The Oil and Gas Authority (OGA) has warned UK decommissioning spending will fall short of estimates over the next two years, bringing concerns of a “significant impact” on suppliers.
Around £1.5billion of expenditure was forecast annually in 2020 and 2021, but the Covid-19 pandemic has hit operators’ plans, meaning the regulator “expects to see a reduction in activity”.
Speaking at a Decom North Sea webinar last night, the OGA’s head of decom, Pauline Innes, said it was an “understandable and reasonable” approach for operators, but expressed concern for those firms relying on the work.

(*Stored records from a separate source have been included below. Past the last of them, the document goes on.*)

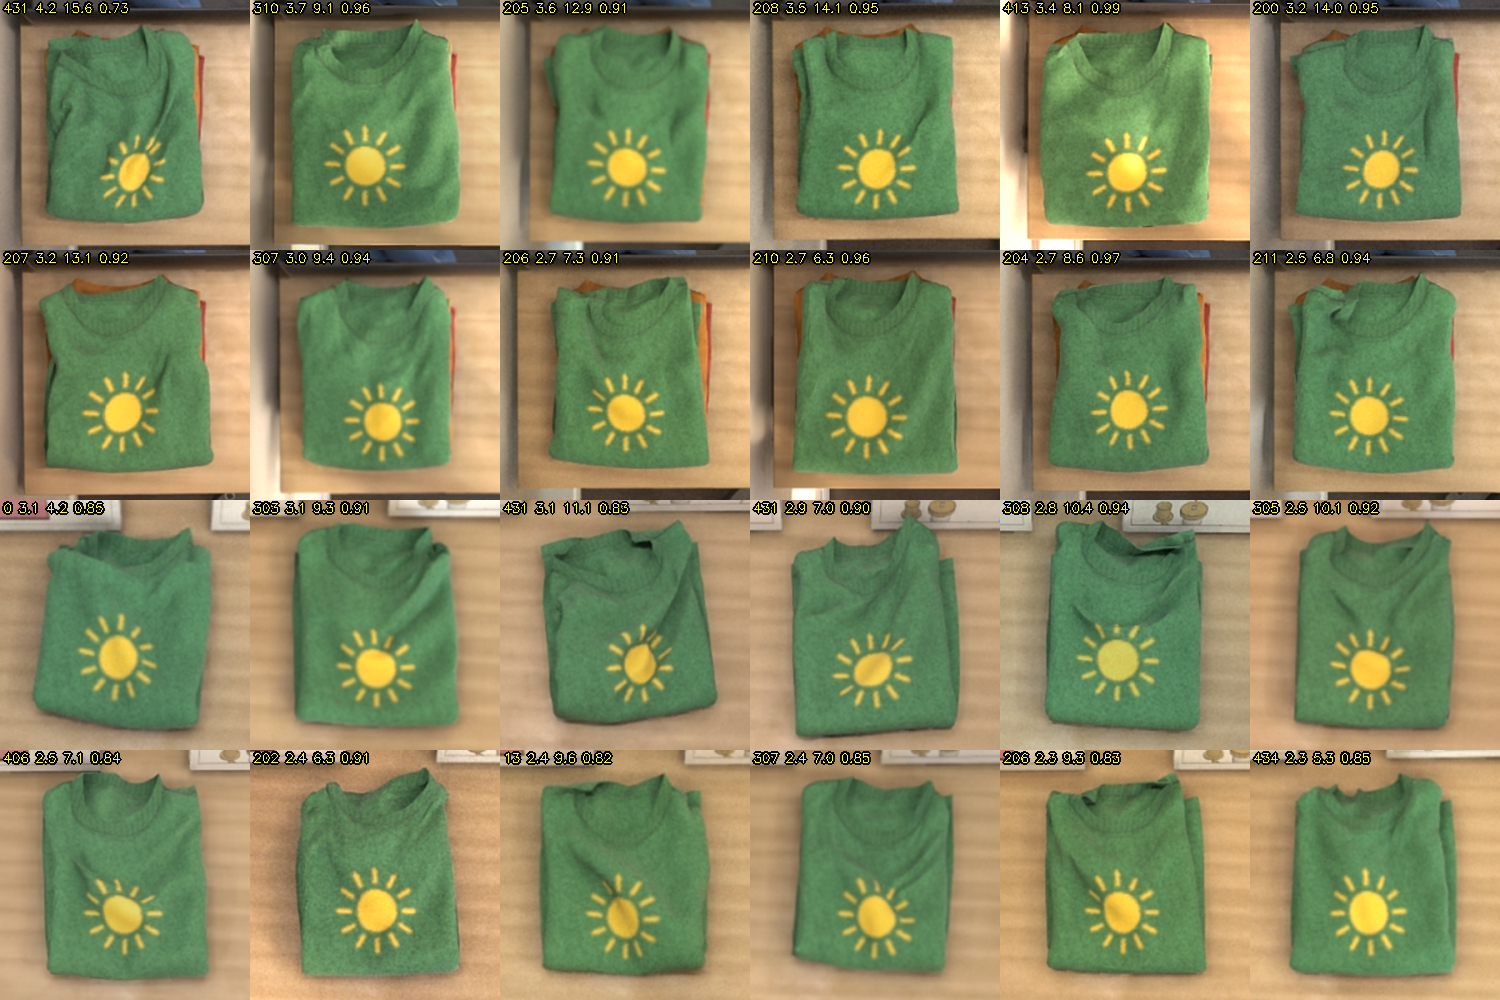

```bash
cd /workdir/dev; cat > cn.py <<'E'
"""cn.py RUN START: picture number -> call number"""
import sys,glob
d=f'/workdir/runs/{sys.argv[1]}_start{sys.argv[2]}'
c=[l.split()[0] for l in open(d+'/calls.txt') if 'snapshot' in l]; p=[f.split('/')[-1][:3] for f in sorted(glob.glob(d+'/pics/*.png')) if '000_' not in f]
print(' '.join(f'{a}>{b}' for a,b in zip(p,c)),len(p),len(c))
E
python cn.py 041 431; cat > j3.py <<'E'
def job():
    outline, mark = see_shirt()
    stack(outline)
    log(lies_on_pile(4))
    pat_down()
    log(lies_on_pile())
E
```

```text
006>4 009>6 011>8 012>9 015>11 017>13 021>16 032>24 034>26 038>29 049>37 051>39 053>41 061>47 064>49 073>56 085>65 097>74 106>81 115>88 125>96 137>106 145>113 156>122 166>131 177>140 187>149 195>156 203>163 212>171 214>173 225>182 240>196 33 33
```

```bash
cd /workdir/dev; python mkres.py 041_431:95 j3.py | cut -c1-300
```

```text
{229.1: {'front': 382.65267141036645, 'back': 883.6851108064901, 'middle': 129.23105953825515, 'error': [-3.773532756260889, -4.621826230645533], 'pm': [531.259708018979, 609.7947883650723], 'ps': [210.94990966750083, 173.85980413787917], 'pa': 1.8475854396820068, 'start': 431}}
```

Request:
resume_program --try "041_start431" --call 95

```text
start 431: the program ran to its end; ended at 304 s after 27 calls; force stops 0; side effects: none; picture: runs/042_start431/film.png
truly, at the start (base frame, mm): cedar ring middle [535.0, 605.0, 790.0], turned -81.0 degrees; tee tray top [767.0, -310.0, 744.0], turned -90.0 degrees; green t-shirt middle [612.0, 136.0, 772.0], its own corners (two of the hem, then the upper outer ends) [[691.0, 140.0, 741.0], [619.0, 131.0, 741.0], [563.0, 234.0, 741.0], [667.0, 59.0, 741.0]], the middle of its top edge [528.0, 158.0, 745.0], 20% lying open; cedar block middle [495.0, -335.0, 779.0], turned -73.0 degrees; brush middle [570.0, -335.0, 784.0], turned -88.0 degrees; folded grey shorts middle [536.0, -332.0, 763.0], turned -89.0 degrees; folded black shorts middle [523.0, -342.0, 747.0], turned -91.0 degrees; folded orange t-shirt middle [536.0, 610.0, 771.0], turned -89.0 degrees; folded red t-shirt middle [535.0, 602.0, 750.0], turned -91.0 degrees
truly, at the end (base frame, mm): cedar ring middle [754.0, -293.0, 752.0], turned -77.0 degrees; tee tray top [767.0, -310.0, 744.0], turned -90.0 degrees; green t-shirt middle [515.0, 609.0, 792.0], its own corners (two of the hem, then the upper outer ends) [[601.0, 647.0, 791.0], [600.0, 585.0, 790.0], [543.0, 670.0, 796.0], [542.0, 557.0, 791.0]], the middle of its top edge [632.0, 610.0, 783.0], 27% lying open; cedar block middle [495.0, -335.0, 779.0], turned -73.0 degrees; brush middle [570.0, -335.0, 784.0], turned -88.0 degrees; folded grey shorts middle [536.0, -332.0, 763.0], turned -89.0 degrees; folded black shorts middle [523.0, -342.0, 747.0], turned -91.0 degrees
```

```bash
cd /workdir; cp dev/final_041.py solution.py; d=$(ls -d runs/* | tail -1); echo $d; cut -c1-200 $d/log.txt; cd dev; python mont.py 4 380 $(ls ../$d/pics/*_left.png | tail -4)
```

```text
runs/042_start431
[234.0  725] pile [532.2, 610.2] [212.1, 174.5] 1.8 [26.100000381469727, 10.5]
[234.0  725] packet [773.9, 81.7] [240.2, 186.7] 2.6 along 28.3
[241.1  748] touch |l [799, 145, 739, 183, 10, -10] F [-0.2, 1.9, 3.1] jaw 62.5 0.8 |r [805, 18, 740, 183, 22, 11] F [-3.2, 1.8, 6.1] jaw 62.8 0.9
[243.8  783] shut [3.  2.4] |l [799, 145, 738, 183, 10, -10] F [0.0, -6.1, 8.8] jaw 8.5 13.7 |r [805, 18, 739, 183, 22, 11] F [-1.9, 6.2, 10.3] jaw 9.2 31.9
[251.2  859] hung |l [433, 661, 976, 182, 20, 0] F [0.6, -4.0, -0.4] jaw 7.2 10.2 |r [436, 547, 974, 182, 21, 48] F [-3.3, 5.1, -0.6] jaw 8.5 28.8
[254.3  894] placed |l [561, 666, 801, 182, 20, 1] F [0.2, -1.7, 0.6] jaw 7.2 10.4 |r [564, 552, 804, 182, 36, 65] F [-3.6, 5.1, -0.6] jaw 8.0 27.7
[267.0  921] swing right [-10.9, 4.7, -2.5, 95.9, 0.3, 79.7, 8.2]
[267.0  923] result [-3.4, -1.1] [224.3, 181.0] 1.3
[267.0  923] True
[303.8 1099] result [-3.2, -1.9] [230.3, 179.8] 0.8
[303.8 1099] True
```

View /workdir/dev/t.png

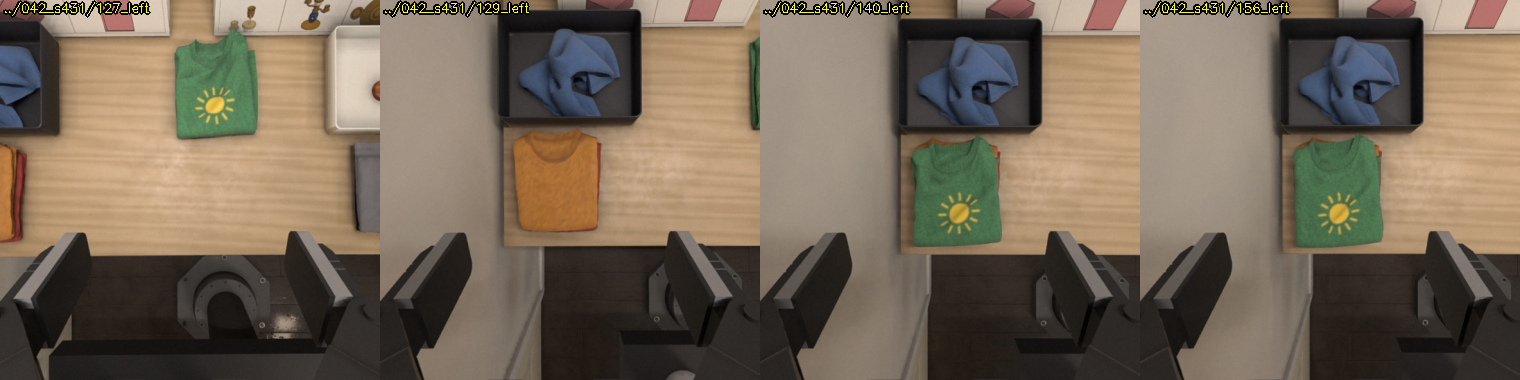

She said: “I have to say I do have concerns that the reduction in decommissioning work over the next couple of years could have a significant and long-term detrimental impact on the supply chain
“Not only impacting on our ability to reduce decommissioning costs, it might also impact our ability to place the UK as being a world-class leader in decommissioning, and therefore limiting export opportunities.
“I’m concerned it might impact on skills that we have in the sector, reducing a skillset we need to deliver the energy transition, not to mention the loss of jobs at a difficult time in the market.”
The £1.5bn had first been projected in a cost estimate report published by the OGA last year for the next five years, rising to about £2.5bn per year for the second half of the decade.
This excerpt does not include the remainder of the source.